For this months “View from the Q”, the people at the American Society for Quality recorded an after-talk chat with Dr. J.J. Irani of Tata Group, India’s single largest company.

Of course, there’s the typical stuff I disagree with in the talk, your typical appeals to standards like the Malcolm Baldridge award, and this idea that it’s the government’s business to reward companies that comply to some sort of standard for performance improvement.
Yet in this case, I think the things that we agree on are more interesting — or at least worth talking about.
Two points stood out for me, in the second and third video.
In the second video, J.J. claims that in order to have trust, organizations must have aligned values. He goes on to say that Tata will walk away from a bad deal.
In the third, he claims that companies have a sort of obligation to contribute to the communities in which they operate. To use his analogy, you can’t have a tree sprouting up in a desert — so Tata needs to go give back some financial capital periodically. According to J.J., every time they have done this, it has paid dividends. (For example, helping to fund a local school, thus making the pool of qualified applicants larger, making it easier to hire and, since you have the people faster, easier to get things done. That’s my words, not his.)
I happen to agree with both of these. Back home in West Michigan, we have a company named Bissel that makes vaccum cleaners. A few years ago, they decided that, in order to survive, they needed to sell the plants, lay off the line workers, and move manufacturing to Mexico. It is … sad.
It’s easy to be critical of Bissel, but let’s face it — Bissel lasted ten years longer than General Motors did in Flint, and twenty years longer than most of the American Textile Industry.
I can understand having to make tough decisions like that, and I don’t mean to minimize it.
They tried.
But I keep thinking about that tree trying to grow in the desert.

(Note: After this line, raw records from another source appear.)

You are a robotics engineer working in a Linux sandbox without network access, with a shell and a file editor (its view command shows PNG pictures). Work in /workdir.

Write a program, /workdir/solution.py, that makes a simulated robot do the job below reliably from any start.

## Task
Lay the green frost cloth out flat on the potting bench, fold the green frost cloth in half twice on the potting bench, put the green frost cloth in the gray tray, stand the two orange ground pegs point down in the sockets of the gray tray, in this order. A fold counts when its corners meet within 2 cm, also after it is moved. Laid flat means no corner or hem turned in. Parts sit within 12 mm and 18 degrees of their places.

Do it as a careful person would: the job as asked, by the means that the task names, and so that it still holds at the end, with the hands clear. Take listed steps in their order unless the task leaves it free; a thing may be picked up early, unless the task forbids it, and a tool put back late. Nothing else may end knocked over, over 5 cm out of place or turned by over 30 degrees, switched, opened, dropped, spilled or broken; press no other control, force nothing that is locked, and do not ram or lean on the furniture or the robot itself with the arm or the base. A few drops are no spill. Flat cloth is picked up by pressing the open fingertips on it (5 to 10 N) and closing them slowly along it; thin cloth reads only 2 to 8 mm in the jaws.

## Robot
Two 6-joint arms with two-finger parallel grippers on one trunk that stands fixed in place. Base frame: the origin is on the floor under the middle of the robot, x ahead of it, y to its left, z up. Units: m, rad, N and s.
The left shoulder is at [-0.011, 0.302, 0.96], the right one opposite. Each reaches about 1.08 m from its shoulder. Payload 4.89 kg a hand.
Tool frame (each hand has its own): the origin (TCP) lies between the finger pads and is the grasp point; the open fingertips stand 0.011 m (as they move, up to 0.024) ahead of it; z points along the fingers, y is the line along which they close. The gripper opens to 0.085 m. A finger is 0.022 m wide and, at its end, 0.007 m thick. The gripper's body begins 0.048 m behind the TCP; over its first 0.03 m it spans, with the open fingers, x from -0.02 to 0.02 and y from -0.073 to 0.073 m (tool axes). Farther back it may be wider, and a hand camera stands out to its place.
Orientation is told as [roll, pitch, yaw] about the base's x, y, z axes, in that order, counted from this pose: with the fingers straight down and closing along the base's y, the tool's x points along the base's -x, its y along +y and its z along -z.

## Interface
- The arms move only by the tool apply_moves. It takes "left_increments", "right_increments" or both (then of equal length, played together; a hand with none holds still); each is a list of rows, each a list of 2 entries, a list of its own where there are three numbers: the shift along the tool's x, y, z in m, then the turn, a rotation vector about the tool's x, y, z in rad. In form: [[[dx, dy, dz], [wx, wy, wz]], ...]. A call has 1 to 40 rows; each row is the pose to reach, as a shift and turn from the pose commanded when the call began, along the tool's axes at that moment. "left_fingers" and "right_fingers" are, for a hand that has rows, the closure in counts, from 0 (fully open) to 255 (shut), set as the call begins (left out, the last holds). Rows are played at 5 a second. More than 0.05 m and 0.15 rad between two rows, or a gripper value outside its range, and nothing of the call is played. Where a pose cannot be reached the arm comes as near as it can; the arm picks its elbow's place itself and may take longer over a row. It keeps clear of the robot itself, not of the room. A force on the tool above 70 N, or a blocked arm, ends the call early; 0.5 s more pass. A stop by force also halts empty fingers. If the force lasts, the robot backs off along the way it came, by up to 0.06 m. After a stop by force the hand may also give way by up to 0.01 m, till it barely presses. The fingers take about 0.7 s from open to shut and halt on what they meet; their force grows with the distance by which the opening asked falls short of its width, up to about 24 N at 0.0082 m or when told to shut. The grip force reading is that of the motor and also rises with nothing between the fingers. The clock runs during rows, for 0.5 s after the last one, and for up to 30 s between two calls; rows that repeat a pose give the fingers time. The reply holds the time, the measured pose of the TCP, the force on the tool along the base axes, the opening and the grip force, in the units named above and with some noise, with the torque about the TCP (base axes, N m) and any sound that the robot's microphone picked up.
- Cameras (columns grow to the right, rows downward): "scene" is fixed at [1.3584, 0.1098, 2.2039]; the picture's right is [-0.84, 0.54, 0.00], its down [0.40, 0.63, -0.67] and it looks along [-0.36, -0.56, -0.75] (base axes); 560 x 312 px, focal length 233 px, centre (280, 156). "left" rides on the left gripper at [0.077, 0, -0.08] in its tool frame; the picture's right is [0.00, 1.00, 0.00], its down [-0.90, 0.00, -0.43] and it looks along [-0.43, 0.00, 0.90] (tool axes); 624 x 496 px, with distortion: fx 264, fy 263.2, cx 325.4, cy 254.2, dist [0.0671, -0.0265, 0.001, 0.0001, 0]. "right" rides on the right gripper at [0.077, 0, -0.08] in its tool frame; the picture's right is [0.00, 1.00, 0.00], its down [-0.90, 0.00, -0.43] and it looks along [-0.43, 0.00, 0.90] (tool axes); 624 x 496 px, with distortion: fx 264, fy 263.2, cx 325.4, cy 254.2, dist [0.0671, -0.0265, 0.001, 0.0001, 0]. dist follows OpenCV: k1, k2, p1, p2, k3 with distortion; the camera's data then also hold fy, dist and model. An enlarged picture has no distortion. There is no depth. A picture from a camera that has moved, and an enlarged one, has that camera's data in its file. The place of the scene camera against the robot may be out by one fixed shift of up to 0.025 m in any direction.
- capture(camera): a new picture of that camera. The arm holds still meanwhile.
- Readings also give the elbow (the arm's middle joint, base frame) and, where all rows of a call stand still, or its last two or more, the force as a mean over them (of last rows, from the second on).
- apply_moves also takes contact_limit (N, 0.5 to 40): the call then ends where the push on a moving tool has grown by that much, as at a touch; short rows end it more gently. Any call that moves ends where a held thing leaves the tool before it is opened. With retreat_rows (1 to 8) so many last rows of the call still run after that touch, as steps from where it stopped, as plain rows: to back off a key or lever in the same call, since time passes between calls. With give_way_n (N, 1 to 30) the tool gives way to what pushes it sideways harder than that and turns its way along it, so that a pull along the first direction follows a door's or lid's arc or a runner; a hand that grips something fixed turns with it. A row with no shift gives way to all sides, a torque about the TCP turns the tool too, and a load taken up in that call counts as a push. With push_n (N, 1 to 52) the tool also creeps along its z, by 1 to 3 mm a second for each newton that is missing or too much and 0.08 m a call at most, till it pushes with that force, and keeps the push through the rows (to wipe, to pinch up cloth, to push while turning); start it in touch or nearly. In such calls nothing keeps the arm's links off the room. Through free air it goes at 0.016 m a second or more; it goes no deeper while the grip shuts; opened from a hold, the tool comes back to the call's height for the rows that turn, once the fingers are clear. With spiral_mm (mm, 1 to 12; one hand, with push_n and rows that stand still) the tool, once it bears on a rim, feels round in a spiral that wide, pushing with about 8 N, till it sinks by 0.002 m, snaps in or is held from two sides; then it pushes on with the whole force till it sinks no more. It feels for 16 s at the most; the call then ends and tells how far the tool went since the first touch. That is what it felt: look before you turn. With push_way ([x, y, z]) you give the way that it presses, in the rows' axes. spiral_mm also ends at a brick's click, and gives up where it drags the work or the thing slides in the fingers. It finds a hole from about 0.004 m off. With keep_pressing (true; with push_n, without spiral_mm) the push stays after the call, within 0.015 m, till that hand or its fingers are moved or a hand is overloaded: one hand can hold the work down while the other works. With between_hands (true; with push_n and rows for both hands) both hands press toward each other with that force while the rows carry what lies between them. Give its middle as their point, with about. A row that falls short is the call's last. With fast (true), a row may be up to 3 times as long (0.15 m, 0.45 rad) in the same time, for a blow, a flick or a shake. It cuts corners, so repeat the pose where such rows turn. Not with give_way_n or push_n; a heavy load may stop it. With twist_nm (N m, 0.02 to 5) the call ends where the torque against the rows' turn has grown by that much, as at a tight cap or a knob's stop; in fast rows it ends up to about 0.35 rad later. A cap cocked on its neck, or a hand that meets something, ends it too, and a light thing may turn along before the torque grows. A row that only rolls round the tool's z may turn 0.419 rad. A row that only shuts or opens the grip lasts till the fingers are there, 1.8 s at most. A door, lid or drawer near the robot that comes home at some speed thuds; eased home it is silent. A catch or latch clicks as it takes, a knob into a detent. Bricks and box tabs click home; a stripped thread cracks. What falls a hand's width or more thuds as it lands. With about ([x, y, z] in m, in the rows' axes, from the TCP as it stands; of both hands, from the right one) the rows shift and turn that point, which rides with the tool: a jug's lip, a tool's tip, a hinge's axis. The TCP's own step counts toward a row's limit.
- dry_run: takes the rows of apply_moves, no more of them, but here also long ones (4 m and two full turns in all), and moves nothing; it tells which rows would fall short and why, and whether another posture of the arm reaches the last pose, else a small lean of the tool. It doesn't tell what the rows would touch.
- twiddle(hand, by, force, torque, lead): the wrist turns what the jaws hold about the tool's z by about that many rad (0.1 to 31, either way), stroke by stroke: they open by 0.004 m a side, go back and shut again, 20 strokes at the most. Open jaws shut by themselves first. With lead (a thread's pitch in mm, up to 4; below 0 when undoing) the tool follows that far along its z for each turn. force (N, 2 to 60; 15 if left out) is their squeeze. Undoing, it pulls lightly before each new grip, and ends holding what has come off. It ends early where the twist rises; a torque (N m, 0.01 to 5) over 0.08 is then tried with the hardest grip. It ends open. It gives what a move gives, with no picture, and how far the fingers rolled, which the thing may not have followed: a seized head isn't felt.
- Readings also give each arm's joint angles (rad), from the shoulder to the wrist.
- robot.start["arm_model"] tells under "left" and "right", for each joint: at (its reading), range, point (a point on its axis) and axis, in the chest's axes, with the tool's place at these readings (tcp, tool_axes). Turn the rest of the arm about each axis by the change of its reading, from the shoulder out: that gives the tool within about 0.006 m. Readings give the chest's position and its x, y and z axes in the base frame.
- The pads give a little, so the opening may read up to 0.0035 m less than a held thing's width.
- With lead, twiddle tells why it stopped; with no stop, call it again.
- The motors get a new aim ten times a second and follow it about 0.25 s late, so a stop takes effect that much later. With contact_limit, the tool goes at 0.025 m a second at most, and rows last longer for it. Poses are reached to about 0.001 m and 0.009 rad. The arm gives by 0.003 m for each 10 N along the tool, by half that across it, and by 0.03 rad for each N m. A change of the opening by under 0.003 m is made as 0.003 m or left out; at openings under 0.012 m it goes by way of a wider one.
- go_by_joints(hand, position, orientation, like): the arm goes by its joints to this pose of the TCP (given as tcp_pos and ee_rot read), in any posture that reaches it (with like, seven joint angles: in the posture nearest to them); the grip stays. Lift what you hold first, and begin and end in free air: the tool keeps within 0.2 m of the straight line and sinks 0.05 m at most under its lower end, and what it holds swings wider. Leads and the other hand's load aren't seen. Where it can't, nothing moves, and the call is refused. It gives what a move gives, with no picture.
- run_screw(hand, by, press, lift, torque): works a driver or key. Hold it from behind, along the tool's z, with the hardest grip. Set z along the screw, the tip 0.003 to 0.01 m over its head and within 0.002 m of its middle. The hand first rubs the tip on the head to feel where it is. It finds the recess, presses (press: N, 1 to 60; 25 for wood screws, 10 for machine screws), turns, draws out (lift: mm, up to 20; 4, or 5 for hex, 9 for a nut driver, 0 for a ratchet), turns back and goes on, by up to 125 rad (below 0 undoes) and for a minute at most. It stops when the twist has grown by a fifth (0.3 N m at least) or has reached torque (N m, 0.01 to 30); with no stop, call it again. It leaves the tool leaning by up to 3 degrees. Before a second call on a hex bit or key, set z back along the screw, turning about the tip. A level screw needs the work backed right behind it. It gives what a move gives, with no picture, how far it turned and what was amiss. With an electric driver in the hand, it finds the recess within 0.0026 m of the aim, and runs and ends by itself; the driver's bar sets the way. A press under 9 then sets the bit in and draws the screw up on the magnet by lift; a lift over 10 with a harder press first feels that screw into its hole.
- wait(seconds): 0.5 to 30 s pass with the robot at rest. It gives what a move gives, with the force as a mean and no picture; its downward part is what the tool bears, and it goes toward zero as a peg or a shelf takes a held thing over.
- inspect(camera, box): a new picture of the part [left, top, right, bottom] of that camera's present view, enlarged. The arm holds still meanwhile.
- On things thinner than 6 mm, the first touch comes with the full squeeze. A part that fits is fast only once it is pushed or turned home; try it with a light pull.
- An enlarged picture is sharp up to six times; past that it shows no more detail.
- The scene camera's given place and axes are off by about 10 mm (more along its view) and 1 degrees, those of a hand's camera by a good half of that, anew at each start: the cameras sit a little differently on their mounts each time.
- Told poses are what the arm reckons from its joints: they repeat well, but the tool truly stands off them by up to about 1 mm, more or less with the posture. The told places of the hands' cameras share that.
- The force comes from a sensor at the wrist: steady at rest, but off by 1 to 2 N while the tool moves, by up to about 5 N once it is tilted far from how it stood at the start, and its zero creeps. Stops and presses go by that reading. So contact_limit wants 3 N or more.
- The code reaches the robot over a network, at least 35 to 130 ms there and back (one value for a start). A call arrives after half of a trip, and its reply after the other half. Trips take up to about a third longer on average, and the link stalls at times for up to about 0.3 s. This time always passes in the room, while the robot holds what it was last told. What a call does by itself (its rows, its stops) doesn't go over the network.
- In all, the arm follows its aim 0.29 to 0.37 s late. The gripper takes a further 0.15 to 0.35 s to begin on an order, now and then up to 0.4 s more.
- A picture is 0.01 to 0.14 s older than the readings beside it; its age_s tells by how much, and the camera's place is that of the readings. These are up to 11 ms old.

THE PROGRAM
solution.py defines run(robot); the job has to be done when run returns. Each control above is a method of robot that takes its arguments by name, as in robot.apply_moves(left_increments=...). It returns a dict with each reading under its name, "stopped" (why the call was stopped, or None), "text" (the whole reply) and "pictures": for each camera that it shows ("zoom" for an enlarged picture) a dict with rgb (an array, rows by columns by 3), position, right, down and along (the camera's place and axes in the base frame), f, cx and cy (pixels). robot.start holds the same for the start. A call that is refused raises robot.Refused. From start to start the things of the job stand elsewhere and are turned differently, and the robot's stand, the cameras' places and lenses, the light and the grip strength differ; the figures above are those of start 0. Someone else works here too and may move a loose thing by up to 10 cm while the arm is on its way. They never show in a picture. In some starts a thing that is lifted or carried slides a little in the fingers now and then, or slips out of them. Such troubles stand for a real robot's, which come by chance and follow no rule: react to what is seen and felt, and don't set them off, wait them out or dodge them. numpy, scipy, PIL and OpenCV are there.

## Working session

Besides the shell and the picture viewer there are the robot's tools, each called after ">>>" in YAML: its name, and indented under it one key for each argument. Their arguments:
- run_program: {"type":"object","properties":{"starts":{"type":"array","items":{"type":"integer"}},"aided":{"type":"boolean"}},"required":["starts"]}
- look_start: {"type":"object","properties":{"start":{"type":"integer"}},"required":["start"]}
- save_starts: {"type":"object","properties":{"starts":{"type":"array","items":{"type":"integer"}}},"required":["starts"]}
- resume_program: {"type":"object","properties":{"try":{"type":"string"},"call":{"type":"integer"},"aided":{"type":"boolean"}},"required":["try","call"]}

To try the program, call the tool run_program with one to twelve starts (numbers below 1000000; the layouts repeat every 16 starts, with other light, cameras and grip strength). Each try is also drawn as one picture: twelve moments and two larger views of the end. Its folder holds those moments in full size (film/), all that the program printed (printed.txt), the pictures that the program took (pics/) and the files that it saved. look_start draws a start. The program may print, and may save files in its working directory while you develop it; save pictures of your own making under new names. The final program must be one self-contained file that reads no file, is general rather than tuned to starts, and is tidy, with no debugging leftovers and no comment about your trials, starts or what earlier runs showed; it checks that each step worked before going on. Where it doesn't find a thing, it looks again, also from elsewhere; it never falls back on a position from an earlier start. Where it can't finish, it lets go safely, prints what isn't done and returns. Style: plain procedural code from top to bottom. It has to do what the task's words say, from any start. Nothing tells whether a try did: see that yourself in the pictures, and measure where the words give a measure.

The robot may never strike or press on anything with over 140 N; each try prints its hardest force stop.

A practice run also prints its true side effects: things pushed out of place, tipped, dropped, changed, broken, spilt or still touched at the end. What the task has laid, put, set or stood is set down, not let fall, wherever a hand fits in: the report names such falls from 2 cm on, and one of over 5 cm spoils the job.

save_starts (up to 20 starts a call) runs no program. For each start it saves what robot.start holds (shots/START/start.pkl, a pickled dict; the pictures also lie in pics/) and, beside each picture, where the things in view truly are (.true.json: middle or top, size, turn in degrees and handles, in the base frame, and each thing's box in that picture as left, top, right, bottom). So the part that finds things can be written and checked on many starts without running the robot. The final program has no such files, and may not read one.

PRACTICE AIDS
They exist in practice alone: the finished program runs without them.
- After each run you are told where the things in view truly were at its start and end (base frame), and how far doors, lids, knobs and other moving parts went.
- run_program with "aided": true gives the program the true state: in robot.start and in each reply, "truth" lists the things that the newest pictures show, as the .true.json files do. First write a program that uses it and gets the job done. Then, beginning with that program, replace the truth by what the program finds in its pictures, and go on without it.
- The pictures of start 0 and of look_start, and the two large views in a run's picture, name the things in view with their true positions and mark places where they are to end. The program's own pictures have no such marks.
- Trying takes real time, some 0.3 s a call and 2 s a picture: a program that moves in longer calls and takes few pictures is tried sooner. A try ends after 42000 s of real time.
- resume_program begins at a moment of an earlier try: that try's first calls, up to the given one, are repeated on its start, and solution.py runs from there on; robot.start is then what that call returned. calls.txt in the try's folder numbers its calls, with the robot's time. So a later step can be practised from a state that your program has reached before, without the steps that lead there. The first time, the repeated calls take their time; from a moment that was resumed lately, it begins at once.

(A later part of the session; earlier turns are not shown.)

Something’s happening in the American Economy. Something fundamental.
Have you noticed what the economists are saying about a recovery? That it will be twelve to eighteen months, that we’ll have growth, but that it will be slow?
Have you noticed that those are the same things they were saying in 2010?
And 2009?
And 2008, when we had the last “crisis?”
It’s pretty simple math. Companies keep growing through mergers and acquisitions.
Every time you have a merger, the acquiring company now has two IT department, two HR departments, two legal departments, two data centers, two finance departments …
When the company merges the departments, it will find duplication. Remove the duplication, have the sales folks share customer lists, cross-sell products, and, boom, mo’ money.
The only problem is all the laid off people.
This isn’t a cyclical problem. It is a systemic problem.
Getting executives to sit down and talk about trust and long-term consequences might not solve it, but hey, it’s a start.